第二十一話 七代目神。参戦
忘れてました!すみません!出しました!
「……頼むから、もうお前、問題行動起こすな……」
俺がそう言って、ため息をついた。その時だった。
「いやー、それはちときついな」
「……あ?」
あまりにも、軽い声。
もう、この声だけで、誰かがわかっちゃったわ。
ゆっくりと振り向くと空中に、タピオカを飲みながら立っている水着姿のおっさんがいた。
だが、そのおっさんからは俺に匹敵するほどの神威が漏れ出している。
「よう。俊、いや、エイドよ。元気しとるか?」
思考が一瞬フリーズしたが、思考上昇で、状況を把握する。
「……帰れ」
そいつは、忘れたくても、忘れられなかった奴だ。
アンナとロッドは完全に固まってる。
「だれ……ですか……?」
アンナが恐る恐る聞く。
ミカエルが、いつも通りの外受けの笑顔で答えた。
「……元・第七代神。セブノックですよ」
「元って言うな元って。まだ現役みたいなもんじゃろ?」
「いいえ。エイド様が神の座に着いた時点で貴方様は過去の存在です」
ピキッ、とミカエルのこめかみに血管浮いてる。
忠犬の様子を見て、セブノックはゲラゲラと笑う。
「やっぱり。相変わらずじゃのぉお前」
ミカエルは、セブノックのことに関しては、俺が聞いても答えてくれなかったが、やっぱり苦手なんだな。
とりあえず、セブノックに聞いてみるか。
「で?何しに来た」
その言葉と同時にセブノックに正拳突きを打ち込むが、セブノックは、くるっと空中で一回転して避けやがった。

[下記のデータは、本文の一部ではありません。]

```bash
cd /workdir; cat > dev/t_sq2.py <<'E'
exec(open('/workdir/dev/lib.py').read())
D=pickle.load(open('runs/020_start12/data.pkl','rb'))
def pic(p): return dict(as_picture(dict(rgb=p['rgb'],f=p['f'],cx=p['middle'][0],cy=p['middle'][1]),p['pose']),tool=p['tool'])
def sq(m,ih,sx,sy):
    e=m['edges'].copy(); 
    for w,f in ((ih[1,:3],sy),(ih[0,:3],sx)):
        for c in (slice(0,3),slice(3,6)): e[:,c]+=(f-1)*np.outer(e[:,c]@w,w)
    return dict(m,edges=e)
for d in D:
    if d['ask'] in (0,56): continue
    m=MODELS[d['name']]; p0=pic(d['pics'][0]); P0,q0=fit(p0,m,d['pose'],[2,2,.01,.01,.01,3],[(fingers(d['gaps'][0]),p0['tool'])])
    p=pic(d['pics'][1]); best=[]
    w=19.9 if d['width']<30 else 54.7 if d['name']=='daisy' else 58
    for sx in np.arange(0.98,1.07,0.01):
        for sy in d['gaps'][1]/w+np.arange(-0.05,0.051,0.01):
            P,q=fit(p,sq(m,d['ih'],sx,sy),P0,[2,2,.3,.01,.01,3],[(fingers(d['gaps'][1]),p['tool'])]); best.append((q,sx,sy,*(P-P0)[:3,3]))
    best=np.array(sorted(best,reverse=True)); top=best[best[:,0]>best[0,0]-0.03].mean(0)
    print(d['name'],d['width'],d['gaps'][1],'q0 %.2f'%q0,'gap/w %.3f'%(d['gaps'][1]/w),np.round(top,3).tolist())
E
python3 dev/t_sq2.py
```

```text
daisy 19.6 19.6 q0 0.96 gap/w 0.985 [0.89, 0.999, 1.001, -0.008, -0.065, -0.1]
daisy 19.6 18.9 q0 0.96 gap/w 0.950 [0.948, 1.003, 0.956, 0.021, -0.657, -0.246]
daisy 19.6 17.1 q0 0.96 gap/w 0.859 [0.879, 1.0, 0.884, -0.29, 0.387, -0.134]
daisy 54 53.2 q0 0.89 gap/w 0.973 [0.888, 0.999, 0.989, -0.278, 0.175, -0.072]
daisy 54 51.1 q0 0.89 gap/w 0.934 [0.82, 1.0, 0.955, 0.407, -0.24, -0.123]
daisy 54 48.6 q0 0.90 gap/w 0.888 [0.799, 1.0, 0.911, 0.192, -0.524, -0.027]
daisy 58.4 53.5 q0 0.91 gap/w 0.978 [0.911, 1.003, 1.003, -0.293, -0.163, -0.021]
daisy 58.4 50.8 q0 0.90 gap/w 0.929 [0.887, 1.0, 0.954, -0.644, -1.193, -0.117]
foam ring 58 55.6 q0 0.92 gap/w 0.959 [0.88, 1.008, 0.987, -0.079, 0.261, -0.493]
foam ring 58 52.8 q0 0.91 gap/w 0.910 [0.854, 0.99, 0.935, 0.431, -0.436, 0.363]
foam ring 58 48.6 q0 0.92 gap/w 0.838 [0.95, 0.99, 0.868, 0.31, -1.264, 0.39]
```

「なんで避けんの?……痛くしねぇからよ。一発殴らせろや」
「え?絶対痛いやつじゃん」
「痛くないから。で?あれはお前が造ったのか?」
スライムがいた所を指を指しながらセブノックに聞いてみた。すると、思っている以上にあっさりと教えてくれた。
「そうじゃぞ。さっきのアレ、ワシが作った」
ロッドが固まり、アンナが目を見開く。
「……は?」
「いやー、ちょっとした試練じゃよ試練」
軽すぎる。マジで態度が軽すぎる。「こいつ……本当に先代神か?」ってくらいにな。
「お主の居た世界でいうところのチュートリアル?みたいなもんじゃな」
俺はおもわず額押さえた。
「あんたさぁ……」
「だって其方、は……ゴホン。初代神様が創った制限壊したじゃろ?」
「ぐっ!」
図星だ。憎たらしいほどに綺麗にな。
「だから気になってな〜。“どこまで壊れとるか”」
ニヤニヤしてる。もう、この先の話はわかる。
「で、どうだったと思う?」
予想通りだな。勿論、答えるさ。
「クソつまらんかった」
空気が止まる。
セブノックでさえ、数秒間フリーズする。
「……まじか?」
「弱すぎる。遊びにすらなってねぇ」
はっきり言い切る。
ロッドとアンナが「え?」って顔してるが知らん。
「もっとマシなの用意しろよ。まじで時間の無駄だったわ」
完全に上から言ってやった。
すると、思考が再開したのかセブノックが爆笑し出した。
「ガッハッハッハッハ!!やっぱ其方はおかしいぞ!!」
腹抱えて笑ってる。クソが。なんで俺が煽られねーといけねぇんだよ。
「いや〜安心したわ。全然余裕そうじゃな」
「当たり前すぎるぞ。誰に仕掛けてると思ってんだ」
その一言で、空気が一瞬だけ“重く”なる。
セブノックの笑みが、少しだけ深くなった。
「……ほんと、バケモンになったんじゃのぉ」
「……昔の話だ」
だが次の瞬間には、また軽い顔に戻る。
「ま、別にええわ」
ひらひら手を振る。その態度が昔から気に食わねぇんだよ
「今回のは“様子見”じゃし」
アンナが息を呑む。
「……今回、は……?」
「次はもうちょい強いのを創るぞい」
軽い口調で、とんでもないこと言う。
ロッドが顔を引きつらせる。
ミカエルはというとめちゃくちゃ笑顔だ。そう、怖いぐらいに笑顔。
「セブノック様……昔から言っておりますがお戯れがすぎますね」
「知らんしー。ワシ」
その言葉にニッコニコの笑顔で拳を握りしめるミカエル。
だが、セブノックは飄々とした顔でどこから取り出したか白旗を振りながら言う。手品かな?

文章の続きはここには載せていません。